Andy had emergency surgery before being moved into intensive care. All in all, he lay in hospital for seven weeks before he returned to Shotts Prison. The Shotts screws put Andy in the segregation unit for some eighteen months before he was moved to Perth Prison. During his time there, he was involved in a major incident where a prisoner was found with his throat cut.

After that, Andy got moved to Glenochil and that is where I first met him. On first appearances, he didn’t look like the madman that people were saying he was but, as you know, the truly dangerous ones never do look like your stereotypical movie hard men. Andy was rather fat around the middle, like quite a few of the other Scottish prison danger men. The bulk around their middle has, and there is no doubt in my mind, saved their lives when they have been involved in a knife fight.

Andy had only been in Glenochil for a matter of weeks before the jail’s first screw hostage took place. The morning before the hostage, Andy had been arguing with an old screw who used to work up at Peterhead when he had been there doing five years. The argument got out of hand, Andy left the office to get his knife, returned to the office and pulled the knife on the screw. When the screw saw what was happening, he lunged forward and grabbed Andy’s arm. A struggle then ensued.

It was so funny; I witnessed this with my own eyes. Andy and the screw were like two WWF wrestlers. The others prisoners and I were locked behind the grille gates cheering Andy on when the chants, sung to the tune of ‘Jingle Bells’ started. It went like this: ‘Stab a screw, stab a screw, stab a screw today, oh what fun it is to stab a screw on New Year’s Day’ – it was only 29 December.
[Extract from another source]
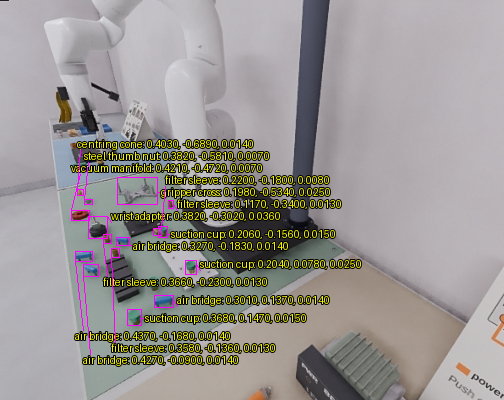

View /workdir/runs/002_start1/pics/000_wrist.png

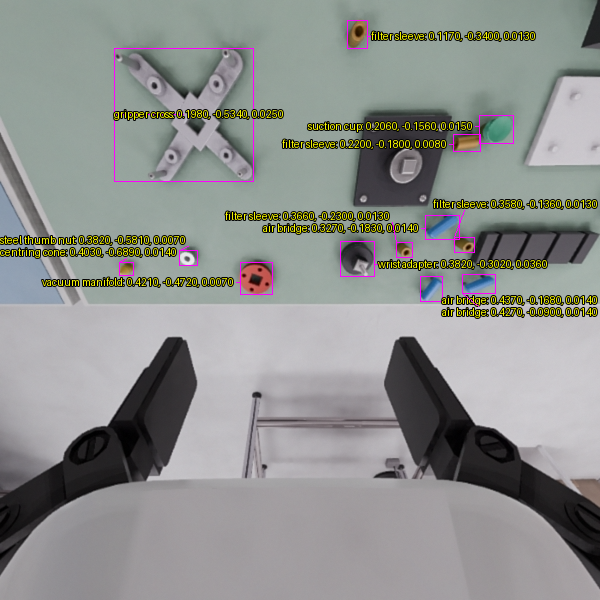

Some five or six screws from another part of the prison came running into the hall. They all jumped on Andy and hit him with their riot batons before dragging him off down to the seg unit where he received a bad beating.

A couple of weeks after the screw hostage episode, Andy got his typewriter out. He used to remove the metal bar that held the little black wheel in place, go for his shower and sharpen the piece of steel on the concrete window frame. This took him some two or three months. He was planning on stabbing as many screws as he possibly could.

During this time, one of the boys that Andy had had a run-in with when he was in Shotts, Stevie Anderson (another lifer), was moved to the seg block in Glenochil. Andy set his plan in motion to stab him.

Andy and Stevie stood at their cell doors screaming at each other for some two weeks before Andy finally got his chance. The following just goes to show how cruel the screws are: when Stevie went for his shower, they didn’t lock him in (prison protocol dictates that every prisoner should be locked into the shower).

After Stevie had been in the shower for some five minutes, they opened Andy up so that he could use the phone. When he was walking by the shower, he noticed that the door wasn’t shut. He told the screw he had forgotten his phone book, ran back to his cell in the seg block, got his 7in piece of sharpened steel from under his mattress and ran along to the shower room, where he found Stevie standing naked with shampoo on his face.

Andy didn’t need a second invitation: he stabbed Stevie six times. Stevie fell to the shower room floor, blood everywhere. Andy calmly walked out, flung the piece of steel down to the screws who had gathered at the bottom of the stairs and then, cool as you like, walked back along to his cell and shut his door.

The screws never even got their balls felt for leaving the shower door unlocked. They said that Andy had kicked it open, bursting the lock in the process. You see, the screws hated both of them, so they played them against each other until one of them came off worse than the other.

Stevie never forgot what the screws did to him. I will tell you later in this book, but I can say that he got them back big time for their little game in Glenochil seg block – a game that cost Stevie half of his liver. By now, Andy was looked upon as more than a hard bastard – he was seen as a madman. He was sent to the state hospital for some two years before he managed to get back to the mainstream prison system where, the last I heard, he has been doing OK. I wish you all the best, Andy. Hope things turn out good for you, pal.